Die wirtschaftlichen Vorteile sind erheblich. Während die Installationskosten im Laufe der Jahrzehnte gestiegen sind, ermöglichen staatliche Zuschüsse und EU-Förderungen den Haushalten in der Regel, ihre Investition innerhalb eines Jahres zurückzugewinnen. Nach dieser Amortisationszeit genießen die Haushalte im Wesentlichen kostenloses Warmwasser für die Lebensdauer des Systems, die bei minimaler Wartung 20 Jahre überschreiten kann. Ein typischer 200-Liter-Tank, der durch einige Stunden Mittagssonne erhitzt wird, liefert genug Warmwasser für 48 Stunden. An seltenen bewölkten Tagen können elektrische Backup-Systeme das Wasser erhitzen, doch dies macht nur einen winzigen Bruchteil des üblichen Energieverbrauchs aus. Auch der Tourismussektor Zyperns hat die Technologie angenommen – nahezu 100 Prozent der Hotels nutzen solarthermische Systeme, um Betriebskosten zu senken.
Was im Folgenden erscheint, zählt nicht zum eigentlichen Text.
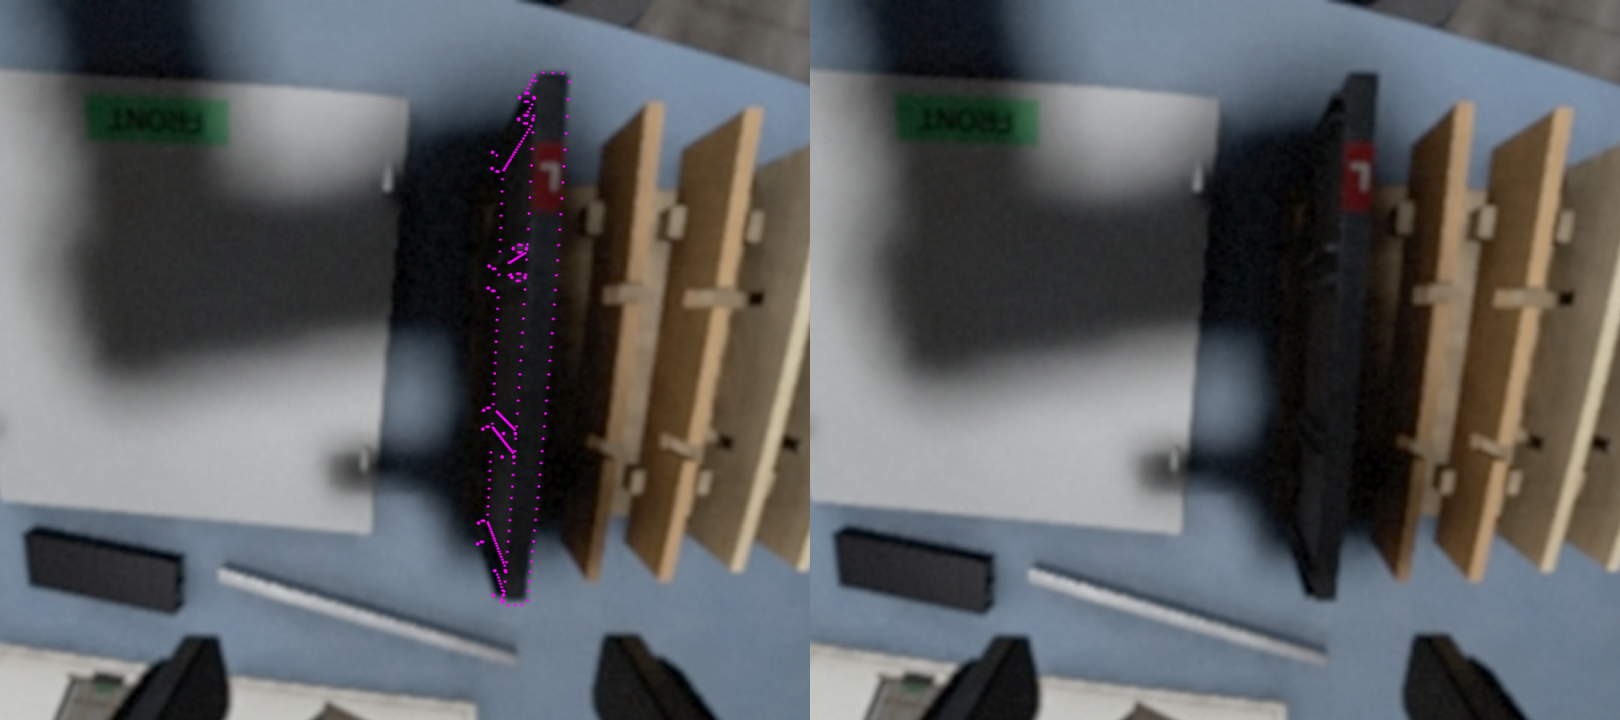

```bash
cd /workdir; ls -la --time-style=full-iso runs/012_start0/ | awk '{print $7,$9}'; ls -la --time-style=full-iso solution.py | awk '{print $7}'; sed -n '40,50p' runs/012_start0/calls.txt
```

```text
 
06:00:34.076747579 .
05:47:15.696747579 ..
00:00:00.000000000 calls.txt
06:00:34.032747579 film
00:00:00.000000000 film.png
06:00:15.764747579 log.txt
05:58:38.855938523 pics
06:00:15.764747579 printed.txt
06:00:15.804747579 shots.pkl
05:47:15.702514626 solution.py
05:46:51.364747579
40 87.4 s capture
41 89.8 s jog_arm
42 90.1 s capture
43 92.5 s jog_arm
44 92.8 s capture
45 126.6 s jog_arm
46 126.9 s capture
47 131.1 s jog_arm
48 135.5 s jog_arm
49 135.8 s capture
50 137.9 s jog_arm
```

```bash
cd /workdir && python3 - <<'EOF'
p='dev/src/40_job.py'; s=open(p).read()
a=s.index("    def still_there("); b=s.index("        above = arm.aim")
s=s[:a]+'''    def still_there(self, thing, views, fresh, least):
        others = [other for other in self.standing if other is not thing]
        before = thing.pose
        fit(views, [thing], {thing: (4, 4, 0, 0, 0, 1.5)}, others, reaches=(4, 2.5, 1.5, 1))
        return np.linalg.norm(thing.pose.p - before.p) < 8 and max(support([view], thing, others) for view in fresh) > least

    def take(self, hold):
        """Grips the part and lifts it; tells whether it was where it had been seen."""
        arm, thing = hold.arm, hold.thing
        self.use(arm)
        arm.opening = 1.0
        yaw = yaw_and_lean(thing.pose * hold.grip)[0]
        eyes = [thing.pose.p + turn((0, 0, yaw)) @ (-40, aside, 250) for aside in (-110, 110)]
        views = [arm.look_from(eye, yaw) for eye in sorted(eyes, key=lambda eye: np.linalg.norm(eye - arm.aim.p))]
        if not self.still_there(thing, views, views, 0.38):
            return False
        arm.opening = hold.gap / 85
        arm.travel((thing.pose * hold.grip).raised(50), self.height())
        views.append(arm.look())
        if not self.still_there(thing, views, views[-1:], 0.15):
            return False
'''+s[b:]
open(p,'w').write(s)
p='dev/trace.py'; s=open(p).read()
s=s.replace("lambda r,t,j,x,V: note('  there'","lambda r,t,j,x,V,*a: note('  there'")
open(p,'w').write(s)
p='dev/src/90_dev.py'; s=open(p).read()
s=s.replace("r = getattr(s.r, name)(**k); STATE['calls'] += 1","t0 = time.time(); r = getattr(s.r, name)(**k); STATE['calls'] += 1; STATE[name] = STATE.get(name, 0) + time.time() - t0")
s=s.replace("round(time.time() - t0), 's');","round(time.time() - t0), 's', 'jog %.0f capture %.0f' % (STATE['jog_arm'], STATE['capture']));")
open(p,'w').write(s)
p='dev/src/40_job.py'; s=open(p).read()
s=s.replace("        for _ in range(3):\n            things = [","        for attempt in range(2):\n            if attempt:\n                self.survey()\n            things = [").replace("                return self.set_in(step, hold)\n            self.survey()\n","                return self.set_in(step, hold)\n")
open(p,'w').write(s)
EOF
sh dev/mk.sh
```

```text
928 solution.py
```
Der Photovoltaik-Boom seit 2015

Während solarthermische Systeme jahrzehntelang die Landschaft der erneuerbaren Energien auf Zypern dominierten, blieben Photovoltaikinstallationen bis vor Kurzem minimal. Der Wendepunkt kam nach 2015, als dramatisch fallende Panelkosten, neue EU-Ziele für erneuerbare Energien und umstrukturierte nationale Förderprogramme die Einführung beschleunigten. Von 2015 bis 2024 wuchs die installierte Photovoltaikleistung Zyperns mit einer durchschnittlichen jährlichen Rate von über 25 Prozent. Allein 2024 fügte Zypern 159 Megawatt neue Solarkapazität hinzu und erreichte bis Jahresende insgesamt 797 Megawatt.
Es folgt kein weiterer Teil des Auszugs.